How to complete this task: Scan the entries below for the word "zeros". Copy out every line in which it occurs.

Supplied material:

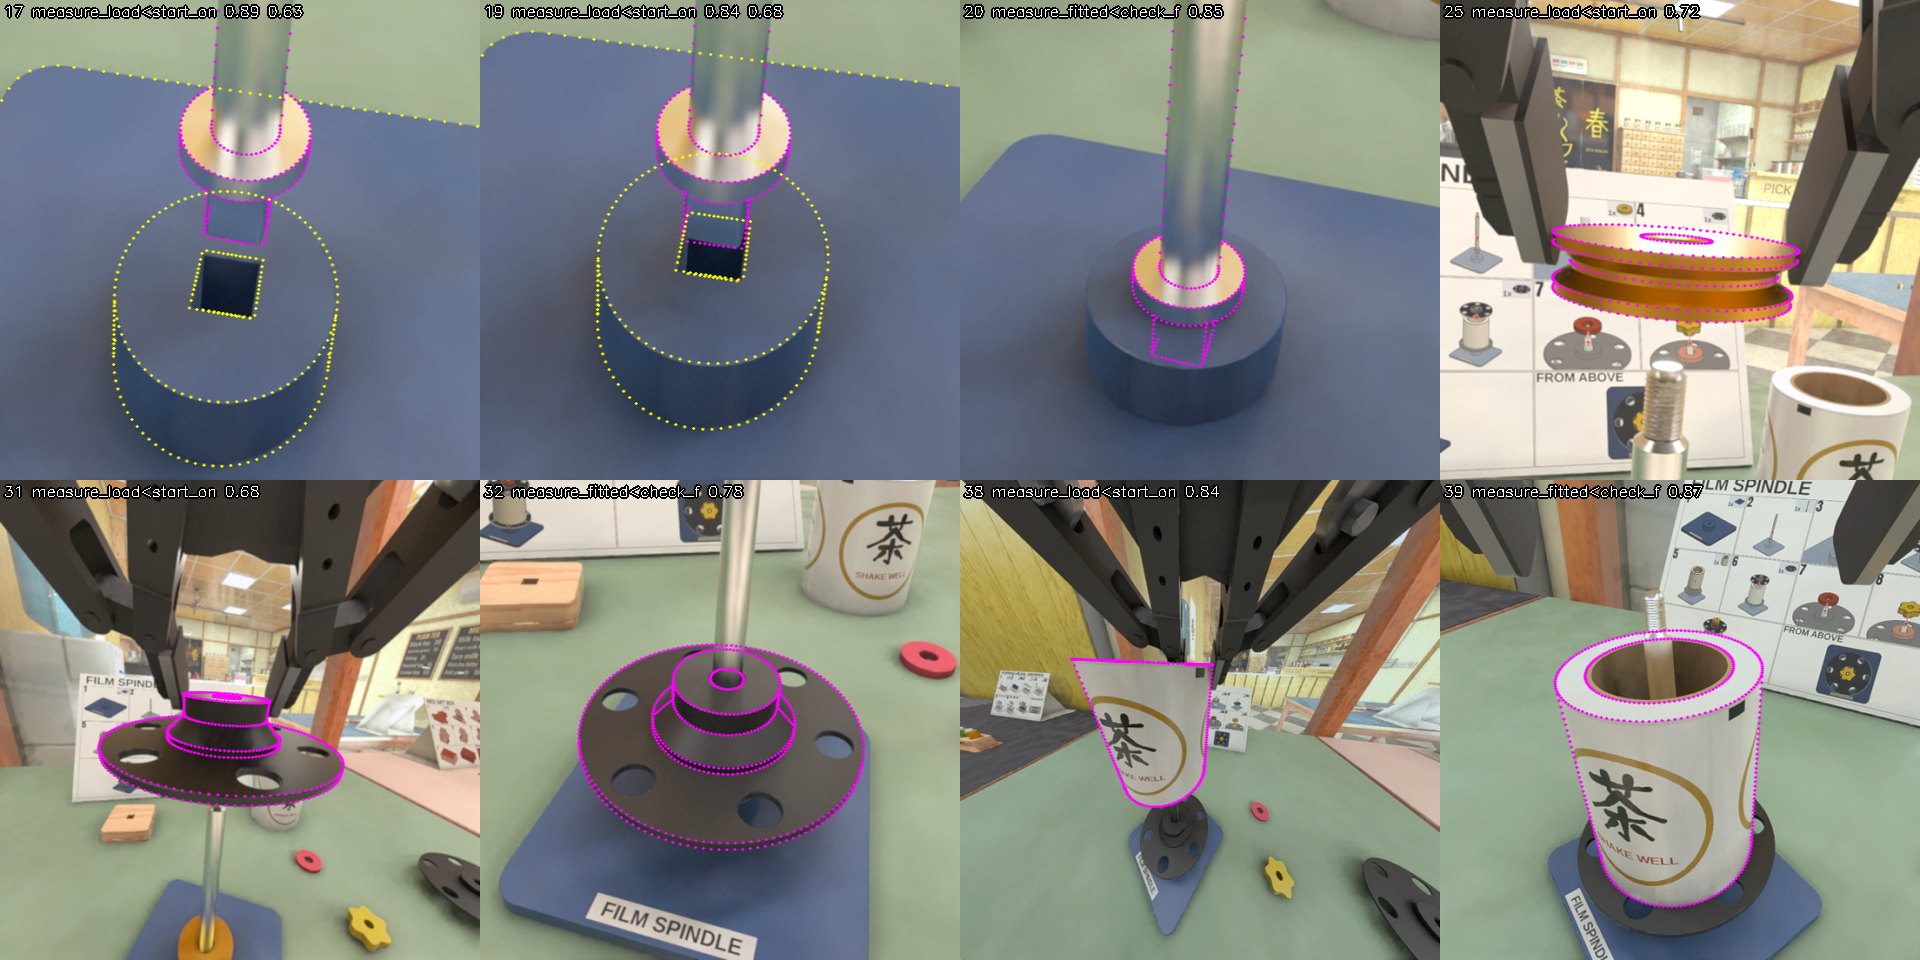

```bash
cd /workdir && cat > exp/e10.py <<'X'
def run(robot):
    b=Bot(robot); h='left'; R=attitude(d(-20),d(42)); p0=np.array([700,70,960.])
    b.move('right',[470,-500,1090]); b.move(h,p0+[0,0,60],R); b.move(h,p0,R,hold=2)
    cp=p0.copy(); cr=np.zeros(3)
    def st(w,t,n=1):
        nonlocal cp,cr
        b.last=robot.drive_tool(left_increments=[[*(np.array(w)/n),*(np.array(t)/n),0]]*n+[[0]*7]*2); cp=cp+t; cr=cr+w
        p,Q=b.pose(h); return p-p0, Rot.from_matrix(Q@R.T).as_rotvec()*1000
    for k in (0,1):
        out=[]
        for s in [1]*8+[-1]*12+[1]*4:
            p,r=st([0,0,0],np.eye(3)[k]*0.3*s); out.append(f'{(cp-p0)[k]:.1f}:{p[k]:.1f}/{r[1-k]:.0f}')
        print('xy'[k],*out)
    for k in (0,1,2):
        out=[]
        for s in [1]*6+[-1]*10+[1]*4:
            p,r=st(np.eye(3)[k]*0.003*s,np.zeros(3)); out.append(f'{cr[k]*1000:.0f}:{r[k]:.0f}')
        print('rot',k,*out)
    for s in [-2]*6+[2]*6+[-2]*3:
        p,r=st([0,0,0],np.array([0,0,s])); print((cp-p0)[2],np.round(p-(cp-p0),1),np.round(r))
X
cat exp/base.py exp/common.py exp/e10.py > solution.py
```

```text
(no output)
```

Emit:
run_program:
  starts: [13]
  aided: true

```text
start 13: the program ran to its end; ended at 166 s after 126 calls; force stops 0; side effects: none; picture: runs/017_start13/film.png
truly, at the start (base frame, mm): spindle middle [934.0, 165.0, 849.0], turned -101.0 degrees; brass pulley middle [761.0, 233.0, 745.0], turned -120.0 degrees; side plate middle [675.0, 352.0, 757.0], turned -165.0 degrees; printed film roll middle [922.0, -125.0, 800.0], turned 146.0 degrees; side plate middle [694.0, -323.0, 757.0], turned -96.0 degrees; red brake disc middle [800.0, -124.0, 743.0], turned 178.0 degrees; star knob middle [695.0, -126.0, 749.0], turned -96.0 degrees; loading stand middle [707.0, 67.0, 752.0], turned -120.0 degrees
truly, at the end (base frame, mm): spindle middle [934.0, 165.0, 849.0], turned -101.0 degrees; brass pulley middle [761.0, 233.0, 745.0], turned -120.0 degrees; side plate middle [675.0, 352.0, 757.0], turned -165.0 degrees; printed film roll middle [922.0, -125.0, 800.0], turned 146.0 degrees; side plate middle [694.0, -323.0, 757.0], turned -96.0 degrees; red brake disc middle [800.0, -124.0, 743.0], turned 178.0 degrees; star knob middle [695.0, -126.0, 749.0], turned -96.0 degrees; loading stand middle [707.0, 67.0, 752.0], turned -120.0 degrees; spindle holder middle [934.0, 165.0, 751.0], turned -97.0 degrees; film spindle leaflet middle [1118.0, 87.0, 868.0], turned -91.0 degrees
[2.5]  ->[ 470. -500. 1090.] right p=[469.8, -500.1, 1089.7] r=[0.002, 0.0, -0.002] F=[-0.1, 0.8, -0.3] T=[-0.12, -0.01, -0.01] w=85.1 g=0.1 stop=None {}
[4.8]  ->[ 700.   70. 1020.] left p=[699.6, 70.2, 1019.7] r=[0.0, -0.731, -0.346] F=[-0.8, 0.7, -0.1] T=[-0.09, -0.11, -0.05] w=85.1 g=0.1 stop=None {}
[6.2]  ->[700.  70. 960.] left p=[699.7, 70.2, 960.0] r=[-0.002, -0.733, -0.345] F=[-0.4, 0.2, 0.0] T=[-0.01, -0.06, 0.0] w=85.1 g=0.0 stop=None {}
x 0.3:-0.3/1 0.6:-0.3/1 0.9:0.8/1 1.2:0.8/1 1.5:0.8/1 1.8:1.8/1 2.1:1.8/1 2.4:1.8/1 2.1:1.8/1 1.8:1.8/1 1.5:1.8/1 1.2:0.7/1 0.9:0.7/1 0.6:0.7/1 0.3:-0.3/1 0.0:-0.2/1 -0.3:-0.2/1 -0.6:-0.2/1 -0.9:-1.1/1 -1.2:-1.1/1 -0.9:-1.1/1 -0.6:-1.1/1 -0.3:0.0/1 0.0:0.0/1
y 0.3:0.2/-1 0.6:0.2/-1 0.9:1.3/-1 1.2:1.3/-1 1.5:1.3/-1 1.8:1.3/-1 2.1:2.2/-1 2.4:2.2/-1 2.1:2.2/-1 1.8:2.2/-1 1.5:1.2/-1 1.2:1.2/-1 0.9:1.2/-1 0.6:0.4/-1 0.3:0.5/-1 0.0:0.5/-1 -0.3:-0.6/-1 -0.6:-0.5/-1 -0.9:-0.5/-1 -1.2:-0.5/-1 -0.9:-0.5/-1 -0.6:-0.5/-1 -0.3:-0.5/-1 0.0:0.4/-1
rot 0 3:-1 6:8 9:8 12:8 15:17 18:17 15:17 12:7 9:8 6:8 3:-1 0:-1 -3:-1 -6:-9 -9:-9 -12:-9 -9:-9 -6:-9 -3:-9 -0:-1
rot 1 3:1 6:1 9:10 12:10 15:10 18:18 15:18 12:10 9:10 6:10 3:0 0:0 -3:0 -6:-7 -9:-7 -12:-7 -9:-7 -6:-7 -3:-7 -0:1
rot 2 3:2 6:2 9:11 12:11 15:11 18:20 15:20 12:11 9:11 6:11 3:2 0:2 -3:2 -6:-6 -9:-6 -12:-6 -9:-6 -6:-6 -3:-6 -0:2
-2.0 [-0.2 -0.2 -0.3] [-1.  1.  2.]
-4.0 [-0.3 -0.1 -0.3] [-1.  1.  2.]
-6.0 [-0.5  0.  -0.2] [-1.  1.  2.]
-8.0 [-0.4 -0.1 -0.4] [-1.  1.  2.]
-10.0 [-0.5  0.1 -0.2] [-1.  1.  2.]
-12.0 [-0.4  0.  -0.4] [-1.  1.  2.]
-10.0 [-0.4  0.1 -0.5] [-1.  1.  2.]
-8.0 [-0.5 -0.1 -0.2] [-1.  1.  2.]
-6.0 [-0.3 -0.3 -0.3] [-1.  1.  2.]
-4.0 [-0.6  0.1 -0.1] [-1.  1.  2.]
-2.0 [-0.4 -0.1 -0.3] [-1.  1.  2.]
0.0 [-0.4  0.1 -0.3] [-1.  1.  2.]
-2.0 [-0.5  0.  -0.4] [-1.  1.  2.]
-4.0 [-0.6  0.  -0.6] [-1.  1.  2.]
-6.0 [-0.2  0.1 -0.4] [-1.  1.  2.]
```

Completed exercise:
    cp=p0.copy(); cr=np.zeros(3)
            p,r=st(np.eye(3)[k]*0.003*s,np.zeros(3)); out.append(f'{cr[k]*1000:.0f}:{r[k]:.0f}')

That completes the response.